Table 4.27. Tucano nominal forms
| a. gerundive ‘wash’ | b. comparable suffixes on nouns | ||||
|---|---|---|---|---|---|
| sg | pl | ||||
| m | coe-gʉ | coe-rã | acaweré-gʉ | ‘male relative’ | |
| f | coe-go | acaweré-go | ‘female relative’ | ||
| n | acaweré-rã | ‘relatives’ | |||
| coe-ro | |||||
| acá-ro | ‘box’ | ||||
Table 4.28. Tucano present progressive paradigm (gerundive + auxiliary) ‘is washing’
| sg | pl | |||
|---|---|---|---|---|
| 1 m | coe-gʉ | wee-Ɂe | coe-rã wee-má | |
| 2 m | ||||
| 3 m | coe-gʉ | wee-mí | ||
| 1 f | coe-go | wee-Ɂe | ||
| 2 f | ||||
| 3 f | coe-go | wee-mó | ||
| 3 n | coe-ro | wee-Ɂe | ||
In most other Eastern Tucanoan languages the auxiliary element is suffixed to the nominal form; this means that the morphological unity of the construction is even more apparent, as in the non-past conjectural paradigm of Carapana in Table 4.29. Note here that the auxiliary – that is, the equivalent of wee in Tucano – is simply zero.

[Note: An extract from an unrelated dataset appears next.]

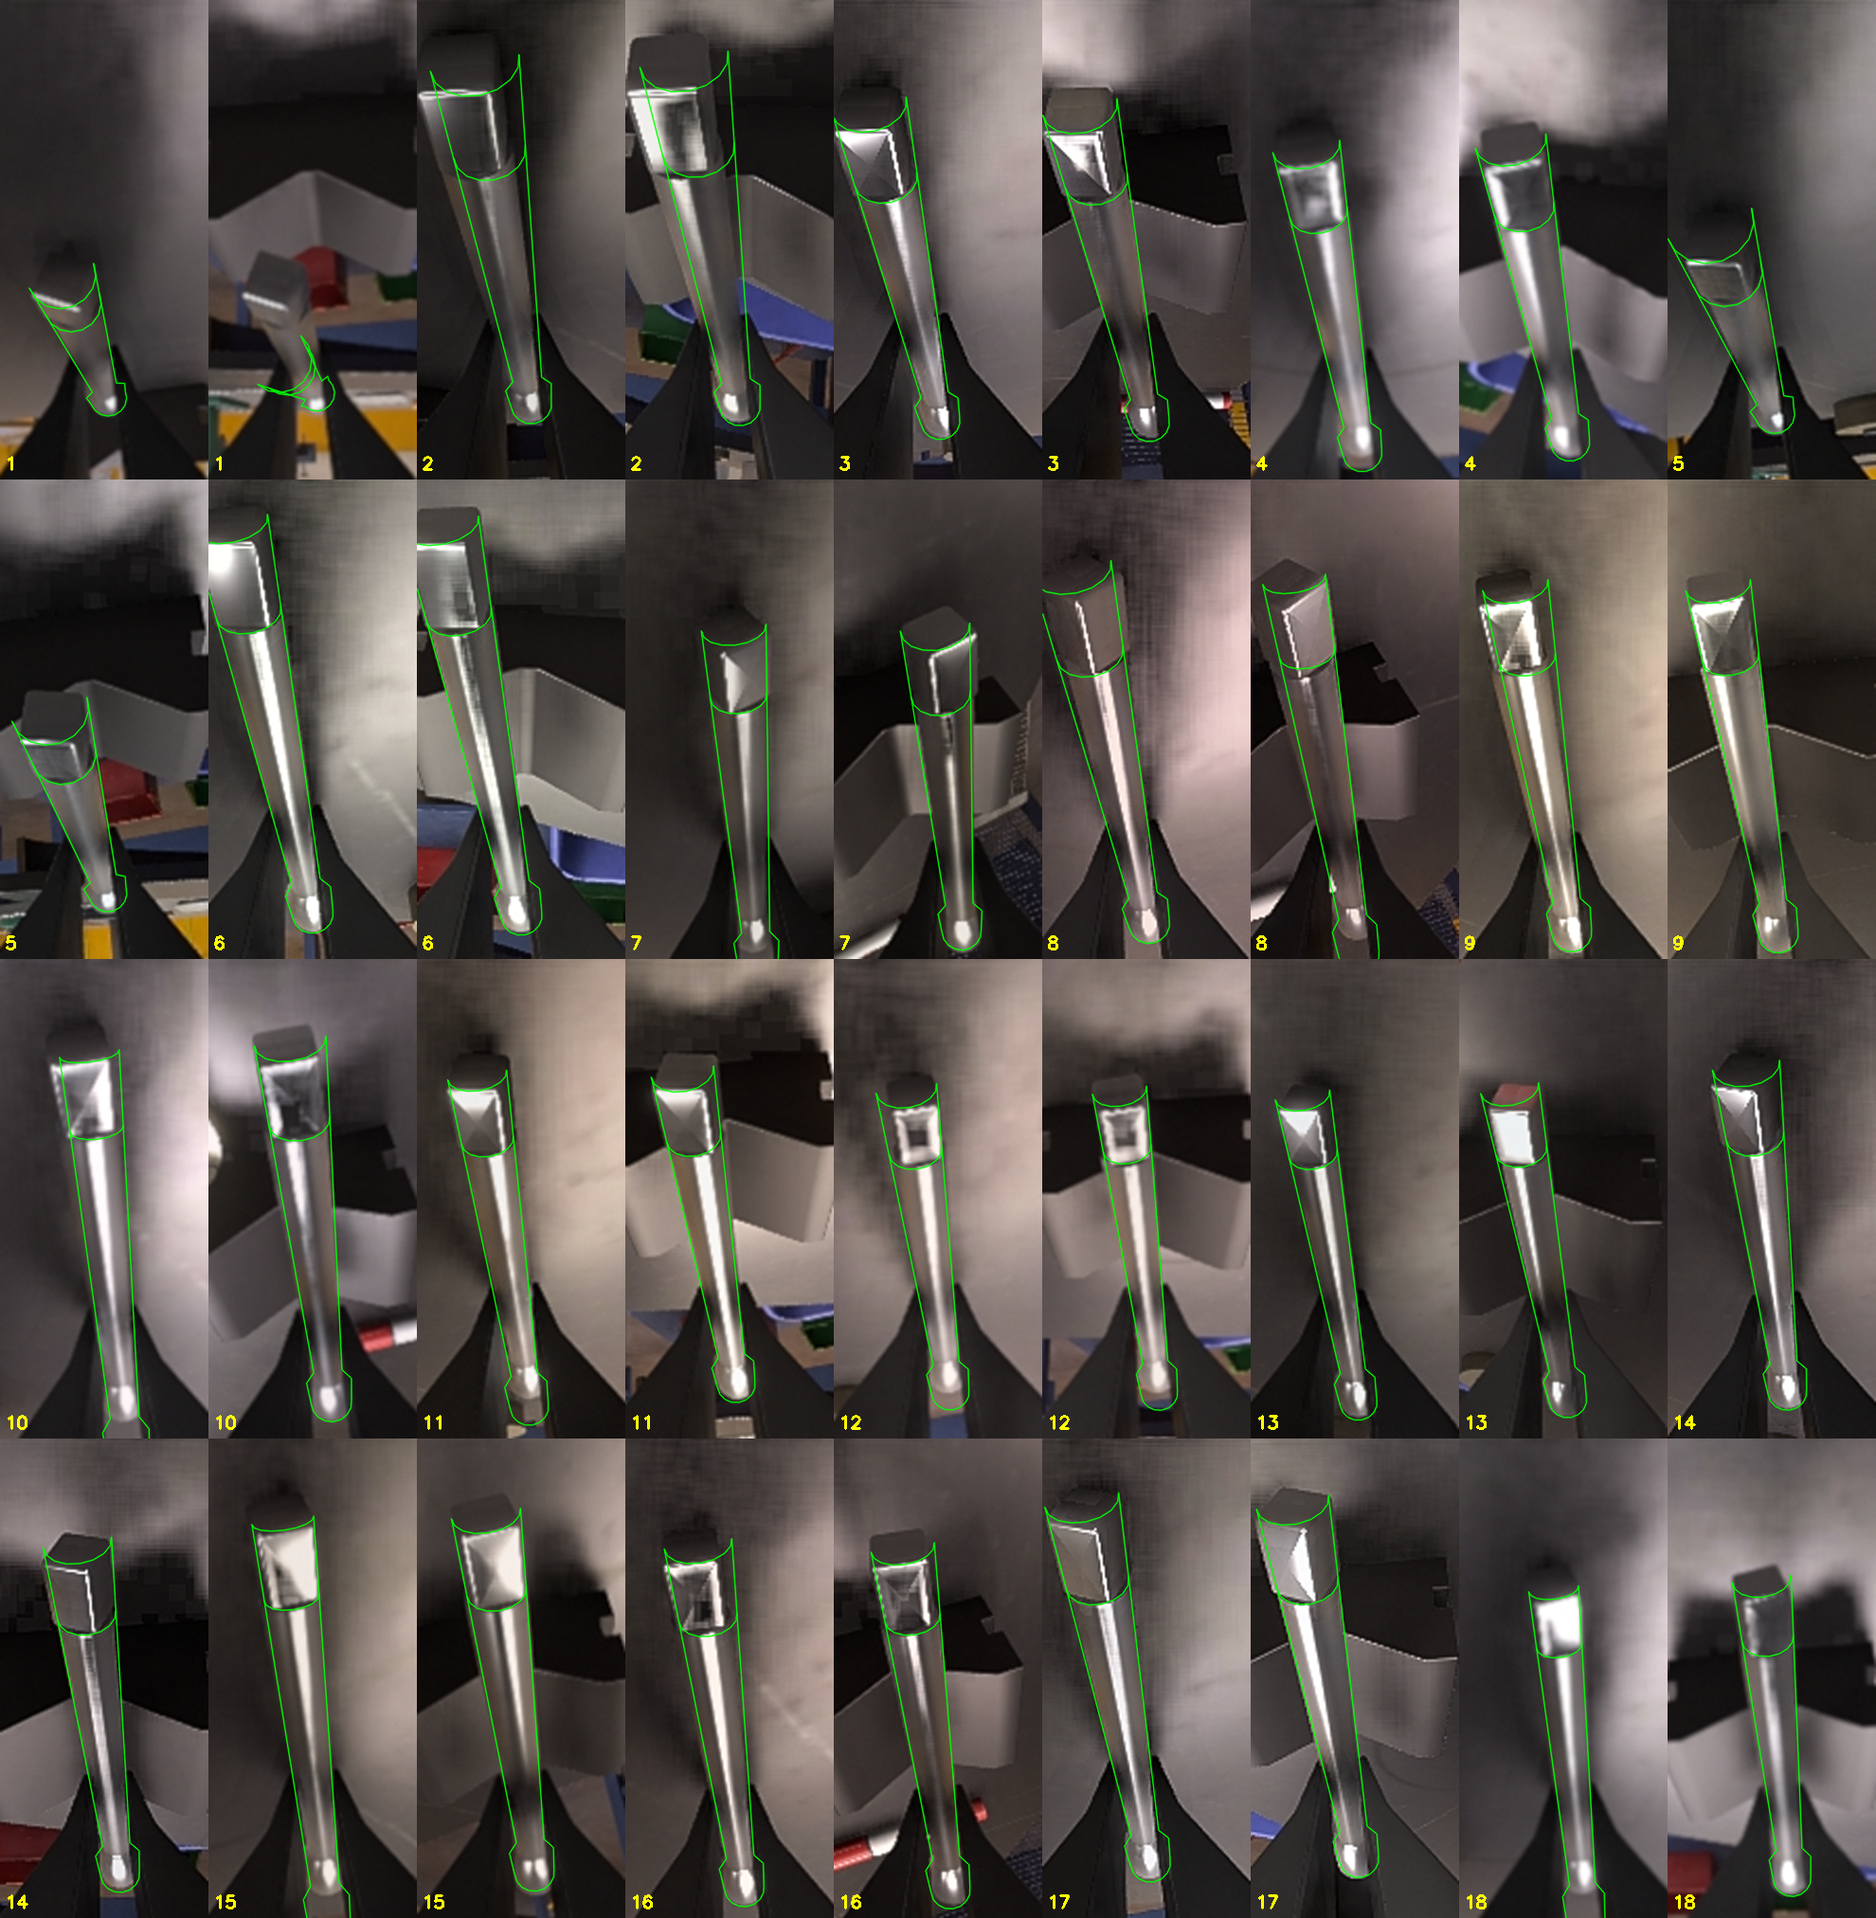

Table 4.29. Carapana non-past conjectural ‘work’
| sg | pl | ||
|---|---|---|---|
| 1 m | paa-ʉ | paa-rã | |
| 2 m | |||
| 3 m | paa-ʉ-mi | ||
| 1 f | paa-o | ||
| 2 f | |||
| 3 f | paa-o-mo | ||
| 3 n | paa-ro | ||
The paradigmatic configurations surveyed in this section show us again that the distinction between morphosyntactically motivated and morphologically arbitrary is not always clear-cut. The disjunctive distribution of forms within these paradigms, which ought to be a sign of arbitrariness, may well have a morphosyntactic motivation, in the sense that morphosyntactic features may license agreement. At the same time though, we should not allow ourselves to be completely seduced by syntactic explanations, as the dual agreement patterns in auxiliary constructions in Tucano and Carapana show. This suggests that, sometimes at least, we face not a choice between competing accounts, but rather the simultaneous validity of both.
4.6 Conclusion
In this work, we understand morphological complexity as arising where inflectional morphology strays out of bounds, those bounds being defined somewhere other than in morphology proper, such as in syntax or semantics. We can treat this as an all or nothing affair: forms either follow the terms defined by syntax and semantics or they do not. On this simplifying assumption, calling something an inflection class means it is wholly arbitrary and must be explicitly stipulated. By the same token, the distribution of forms in a paradigm should be definable in terms of natural classes of morphosyntactic feature values – otherwise it is arbitrary and morphologically stipulated. The facts, as so often is the case, do not always cooperate with this simple dichotomy. There are seeming inflection classes that nevertheless have some relation to meaning or function, and there are paradigms whose distribution of forms is certainly related to morphosyntactic values but where this relationship is indirect. One could take this as evidence that a motivated versus arbitrary distinction is artificial, and we need a more gradient and nuanced view of how morphological paradigms come about. Or one could maintain the distinction, and take these data as a call for a more precise mapping between the two, say by weighting the differing contributions coming from either side of the grammar. From a descriptive and typological point of view, we suggest maintaining the latter approach, because the terms and analytic concepts we currently have at our disposal presuppose it.